Southeastern Oklahoma looks like Wisconsin. The trees are different, sure: I didn’t see a single cypress knee in Wisconsin, but at the end of the day lumber is business in both places. Driving out of Oklahoma Saturday evening there was lumbering machinery and lumber trucks everywhere. The cheese is better in Wisconsin, and the cheese curds, but Hochatown, Oklahoma had Stevens Point beat for pizza, and they both had good beer.  Even the weather, mid-November in Oklahoma and late September in Wisconsin, was pretty similar. I’m not sure if there’s been a freeze yet in Beavers Bend.

Out of curiosity we would probably have gone to Mountain Fork sooner or later, and might go back again, but the river’s probably happiest without us. People should go to the Mountain Fork because it’s their river, not because it’s a destination river. I suspect there are rivers all over the country just like it. Good places to go for days and weekends year after year, places that satisfy the need for pretty but close enough for frequent fliers, a place to know and criticize and praise, and maybe love.

We fished nymphs and emergers under a bobber without added weight. I missed a bunch of strikes, especially at the end of the swing when I made a few short strips before picking up the line. I was casting well enough, and at one point I fished three flies without killing anybody. I didn’t get hopelessly tangled until it was time to quit for the day, and then we quit for the day. 

Mid-afternoon I lay down on the bank and took a long nap.  Kris said I slept for about an hour, and that’s fine with me.  I guess people moving upriver had to step over me, or at least around me, but nobody tripped or kicked. It was a fine river for a nap, and I’ve napped by many fine rivers. If I did a product review of the FishPond Summit Sling, I would note that it’s exactly the right size to use as a pillow for napping bankside. For me that’s not a small consideration.

I watched Kris the Angler cast and she was casting beautifully.  Last year she didn’t cast so beautifully. 

When I planned Oklahoma I had thought that we would fish without a guide.

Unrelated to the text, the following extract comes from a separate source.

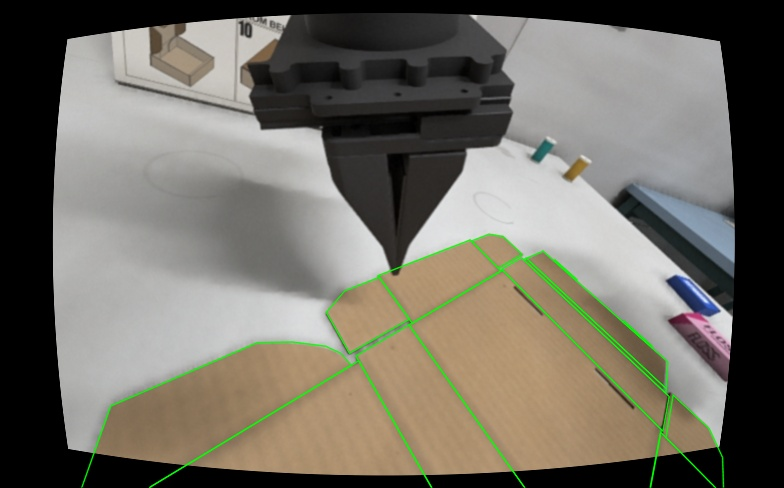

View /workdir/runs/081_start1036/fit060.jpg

I wouldn’t have used emergers, and I wouldn’t have known where to fish, but sooner or later, this trip or the one after or the one after that, we would have caught fish, but we fished with Chris the Guide because he was a freshman at my high school when I was a senior, and I got to spend the day talking about people and places we knew, the Osbornes and Joe Chat, what businesses were left downtown in our hometown, Johnson’s Jewelry, and what was wrong with the town’s water system. Chris has a good life: they picked Broken Bow because land is cheaper in Oklahoma than in Colorado. They bought some acreage. They built a house. He started guiding. They own an Airstream and his wife does triathlons and they go to Canada and Minnesota in the summer. It all sounded great to me.  

Plus I caught my fish. 

True Grit

Few things have messed with my head longer than True Grit, beginning with the 1969 movie starring John Wayne. I own a copy of the book, but I didn’t read it until we started planning our trip to Oklahoma. In 1969 I wouldn’t have imagined that the book was anything better than a Louis L’Amour novel. Of course then I couldn’t think of many things better than a Louis L’Amour novel. I might still like Louis L’Amour if I still read him, but I’ll save that for North Dakota. 

The problem with the John Wayne movie was that the geography was all wrong, and at thirteen I knew it. Everyone knows the plot. Fourteen year-old Mattie Ross enlists one-eyed Marshall Rooster Cogburn to go with her into Indian Territory to bring her father’s murderer to justice. Mattie picks Cogburn because she believes him to be a man of true grit. Comparing myself to Mattie and Rooster, I knew that I didn’t know much about grit, but what I did know was the geography of the movie. I knew Indian Territory was Oklahoma, and I had been in and and out of Oklahoma all my life. I knew the movie landscape was southwestern Colorado, and we went to southwestern Colorado and New Mexico from time to time for vacations. One didn’t get on a horse in Fort Smith, Arkansas, cross a river, and end up in Ouray, Colorado. 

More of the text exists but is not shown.